The storage layer of CockroachDB's architecture reads and writes data to disk.


If you haven't already, we recommend reading the Architecture Overview.


Each CockroachDB node contains at least one store, specified when the node starts, which is where the cockroach process reads and writes its data on disk.

This data is stored as key-value pairs on disk using RocksDB, which is treated primarily as a black-box API. Internally, each store contains two instances of RocksDB:

  • One for storing temporary distributed SQL data
  • One for all other data on the node

In addition, there is also a block cache shared amongst all of the stores in a node. These stores in turn have a collection of range replicas. More than one replica for a range will never be placed on the same store or even the same node.

Interactions with other layers

In relationship to other layers in CockroachDB, the storage layer:

  • Serves successful reads and writes from the replication layer.



CockroachDB uses RocksDB––an embedded key-value store––to read and write data to disk. You can find more information about it on the RocksDB Basics GitHub page.

RocksDB integrates really well with CockroachDB for a number of reasons:

  • Key-value store, which makes mapping to our key-value layer simple
  • Atomic write batches and snapshots, which give us a subset of transactions

Efficient storage for the keys is guaranteed by the underlying RocksDB engine by means of prefix compression.

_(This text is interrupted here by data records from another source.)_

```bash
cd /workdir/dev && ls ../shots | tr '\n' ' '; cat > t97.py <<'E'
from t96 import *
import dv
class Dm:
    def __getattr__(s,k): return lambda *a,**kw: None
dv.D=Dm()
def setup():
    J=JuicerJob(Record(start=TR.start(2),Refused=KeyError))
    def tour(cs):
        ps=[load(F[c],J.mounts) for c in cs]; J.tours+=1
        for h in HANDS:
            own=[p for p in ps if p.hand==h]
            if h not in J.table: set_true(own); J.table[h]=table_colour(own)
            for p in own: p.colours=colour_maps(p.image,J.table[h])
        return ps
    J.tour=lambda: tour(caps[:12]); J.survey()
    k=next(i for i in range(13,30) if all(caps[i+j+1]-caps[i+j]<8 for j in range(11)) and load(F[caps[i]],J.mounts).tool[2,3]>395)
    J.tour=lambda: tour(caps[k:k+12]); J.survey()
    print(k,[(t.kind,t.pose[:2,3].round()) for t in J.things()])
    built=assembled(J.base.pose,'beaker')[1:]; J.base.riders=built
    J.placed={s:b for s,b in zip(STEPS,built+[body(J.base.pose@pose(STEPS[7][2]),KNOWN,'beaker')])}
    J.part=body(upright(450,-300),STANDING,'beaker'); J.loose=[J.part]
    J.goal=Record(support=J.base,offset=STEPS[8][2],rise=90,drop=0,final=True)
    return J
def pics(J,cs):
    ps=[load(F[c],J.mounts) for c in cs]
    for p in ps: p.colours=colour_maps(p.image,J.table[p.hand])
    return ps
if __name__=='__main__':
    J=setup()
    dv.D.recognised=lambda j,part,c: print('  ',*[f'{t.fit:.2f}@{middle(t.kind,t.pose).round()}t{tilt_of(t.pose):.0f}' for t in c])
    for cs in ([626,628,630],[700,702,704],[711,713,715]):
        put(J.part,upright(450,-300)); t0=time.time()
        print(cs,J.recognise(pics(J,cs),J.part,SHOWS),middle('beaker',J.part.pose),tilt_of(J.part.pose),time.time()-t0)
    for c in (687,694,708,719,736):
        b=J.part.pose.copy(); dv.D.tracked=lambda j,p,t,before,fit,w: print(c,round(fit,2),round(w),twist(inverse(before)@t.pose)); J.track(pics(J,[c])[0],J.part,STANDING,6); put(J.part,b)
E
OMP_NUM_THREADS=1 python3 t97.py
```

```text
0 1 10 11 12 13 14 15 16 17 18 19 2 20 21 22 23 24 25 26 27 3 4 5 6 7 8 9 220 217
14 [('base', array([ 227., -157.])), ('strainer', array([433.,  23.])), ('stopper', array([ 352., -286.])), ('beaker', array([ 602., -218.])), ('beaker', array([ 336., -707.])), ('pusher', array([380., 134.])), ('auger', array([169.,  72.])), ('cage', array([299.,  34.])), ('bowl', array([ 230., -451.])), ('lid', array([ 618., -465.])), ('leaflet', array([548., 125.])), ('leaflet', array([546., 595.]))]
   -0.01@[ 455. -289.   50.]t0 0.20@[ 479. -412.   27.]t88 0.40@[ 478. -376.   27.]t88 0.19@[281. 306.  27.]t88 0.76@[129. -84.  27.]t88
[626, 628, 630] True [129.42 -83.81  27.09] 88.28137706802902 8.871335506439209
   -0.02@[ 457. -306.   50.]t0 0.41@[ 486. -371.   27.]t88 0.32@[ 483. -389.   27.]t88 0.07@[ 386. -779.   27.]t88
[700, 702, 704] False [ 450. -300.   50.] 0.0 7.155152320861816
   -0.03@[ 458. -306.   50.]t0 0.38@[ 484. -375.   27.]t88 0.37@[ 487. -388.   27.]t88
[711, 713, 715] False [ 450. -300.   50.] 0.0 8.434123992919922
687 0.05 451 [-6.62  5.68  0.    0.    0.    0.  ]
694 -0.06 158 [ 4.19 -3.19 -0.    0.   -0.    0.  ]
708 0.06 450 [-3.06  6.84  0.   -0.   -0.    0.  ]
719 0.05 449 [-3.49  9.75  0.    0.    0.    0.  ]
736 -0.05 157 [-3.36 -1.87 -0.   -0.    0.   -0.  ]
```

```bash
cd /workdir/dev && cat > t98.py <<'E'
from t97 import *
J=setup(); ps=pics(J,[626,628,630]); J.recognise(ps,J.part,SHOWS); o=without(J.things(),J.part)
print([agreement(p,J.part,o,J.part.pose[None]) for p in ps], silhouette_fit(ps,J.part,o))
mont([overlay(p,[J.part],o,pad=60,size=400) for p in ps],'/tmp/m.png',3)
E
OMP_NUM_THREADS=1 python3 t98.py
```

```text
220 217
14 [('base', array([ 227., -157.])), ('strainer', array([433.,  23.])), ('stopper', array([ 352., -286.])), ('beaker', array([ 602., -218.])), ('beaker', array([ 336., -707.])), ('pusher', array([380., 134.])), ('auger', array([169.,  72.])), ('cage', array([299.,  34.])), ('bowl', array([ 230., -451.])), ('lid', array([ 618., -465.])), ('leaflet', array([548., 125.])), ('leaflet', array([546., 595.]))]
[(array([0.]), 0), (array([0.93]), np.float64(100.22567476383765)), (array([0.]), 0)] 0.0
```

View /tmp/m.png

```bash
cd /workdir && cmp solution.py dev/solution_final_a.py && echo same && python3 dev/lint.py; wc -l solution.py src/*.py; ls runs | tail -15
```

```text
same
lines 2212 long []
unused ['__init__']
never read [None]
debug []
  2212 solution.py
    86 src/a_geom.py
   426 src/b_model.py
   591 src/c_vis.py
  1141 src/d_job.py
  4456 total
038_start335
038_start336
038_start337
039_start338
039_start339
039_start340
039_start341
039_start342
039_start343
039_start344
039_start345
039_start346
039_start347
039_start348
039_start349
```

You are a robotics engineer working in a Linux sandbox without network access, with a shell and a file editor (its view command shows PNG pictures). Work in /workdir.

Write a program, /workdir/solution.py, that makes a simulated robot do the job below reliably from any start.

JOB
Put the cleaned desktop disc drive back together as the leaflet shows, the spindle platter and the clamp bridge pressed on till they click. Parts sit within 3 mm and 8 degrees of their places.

CockroachDB relies heavily on multi-version concurrency control (MVCC) to process concurrent requests and guarantee consistency. Much of this work is done by using hybrid logical clock (HLC) timestamps to differentiate between versions of data, track commit timestamps, and identify a value's garbage collection expiration. All of this MVCC data is then stored in RocksDB.

Despite being implemented in the storage layer, MVCC values are widely used to enforce consistency in the transaction layer. For example, CockroachDB maintains a timestamp cache, which stores the timestamp of the last time that the key was read. If a write operation occurs at a lower timestamp than the largest value in the read timestamp cache, it signifies there’s a potential anomaly and the transaction must be restarted at a later timestamp.


As described in the SQL:2011 standard, CockroachDB supports time travel queries (enabled by MVCC).

To do this, all of the schema information also has an MVCC-like model behind it. This lets you perform SELECT...AS OF SYSTEM TIME, and CockroachDB uses the schema information as of that time to formulate the queries.

Using these tools, you can get consistent data from your database as far back as your garbage collection period.

Garbage collection

CockroachDB regularly garbage collects MVCC values to reduce the size of data stored on disk. To do this, we compact old MVCC values when there is a newer MVCC value with a timestamp that's older than the garbage collection period. The garbage collection period can be set at the cluster, database, or table level by configuring the gc.ttlseconds replication zone variable. For more information about replication zones, see Configure Replication Zones.

Interactions with other layers

Storage and replication layers

The storage layer commits writes from the Raft log to disk, as well as returns requested data (i.e., reads) to the replication layer.

What's next?

Now that you've learned about our architecture, start a local cluster and start building an app with CockroachDB.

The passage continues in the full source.